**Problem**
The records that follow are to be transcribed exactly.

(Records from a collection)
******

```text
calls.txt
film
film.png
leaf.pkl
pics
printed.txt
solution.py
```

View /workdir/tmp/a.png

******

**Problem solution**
```text
calls.txt
film
film.png
leaf.pkl
pics
printed.txt
solution.py
```

View /workdir/tmp/a.png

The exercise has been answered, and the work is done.